Monday, March 9, 2009

Too Big To Succeed

Folks,
Before you read yet another wonderful article by J.Michael, just take a look at this 1932 Cartoon. This spoof speaks much. Although this portion of cinematic art is satire, the truth is that diligence really does pay off while haste yeilds waste.

According to Proverbs 21:5, "The plans of the diligent lead surely to plenty, but those of everyone who is hasty, surely to poverty.” Words from the WORD, the Holy Bible -- brought to you here courtesy of CADIPS PRESS.

Now, the satire:


"Too BIG to Succeed"
by J. Michael Sharman

We have constantly been hearing that the reason taxpayers must spend hundreds of billions to bail out a few financial institutions is because they were “too big to allow them to fail.”

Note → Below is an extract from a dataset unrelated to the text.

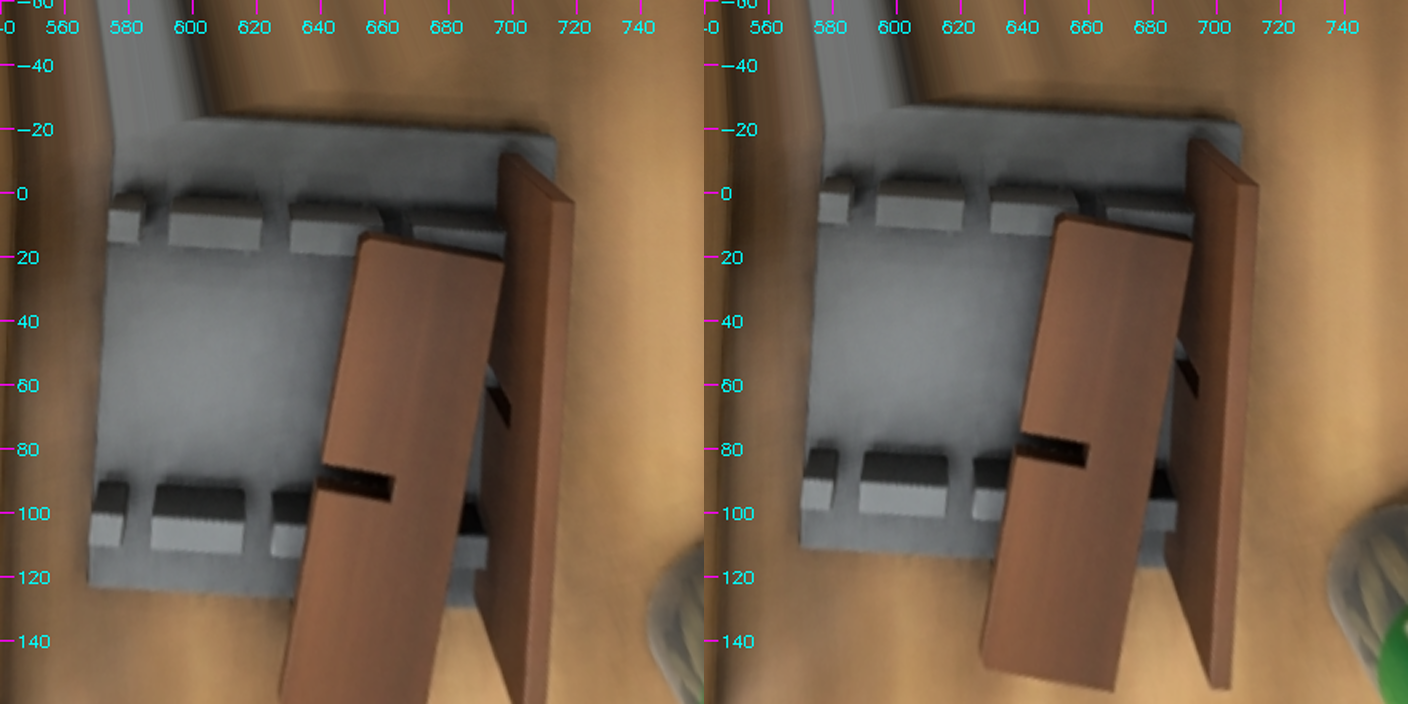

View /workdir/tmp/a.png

As more accurate information about the causes of the economic collapse comes to light, we are learning that in actuality, those banking giants were probably too big to succeed.

The FDIC says that 98% of its 8,300 banks are well-capitalized. And even though the big banks decreased their lending in 2008, the smaller banks picked up the slack and because of their efforts, overall lending increased last year by 12%.

Of the 8,300 banks insured by the FDIC, 8,000 are the smaller, community banks. The chief economist of the Independent Community Bankers of America, Paul Merski, said, “Community banks went into this downturn in far better shape. They didn’t do subprime lending or credit default swaps. Their banking model is much more conservative.”

“I think there are banks out there that are healthy,” agrees investment adviser Veena Kutler, of Garnet Group LLC of Bethesda, Md. “There are banks that are much more plain-vanilla which are continuing to make loans. Smaller banks tend to hold on to the loan rather than securitizing them.”

Got that? Now read these two sentences from the lead paragraph of a research report by University of Virginia professor William Lucy and then read them again: “National housing price declines and foreclosures have not been as severe as some analyses have indicated, and they are not as important as financial manipulations in bringing on the global recession. … In fact, 66 percent of potential housing losses in 2008 and subsequent years may be in California, with another 21 percent in Florida, Nevada, and Arizona, for a total of 87 percent of national declines in these four states.”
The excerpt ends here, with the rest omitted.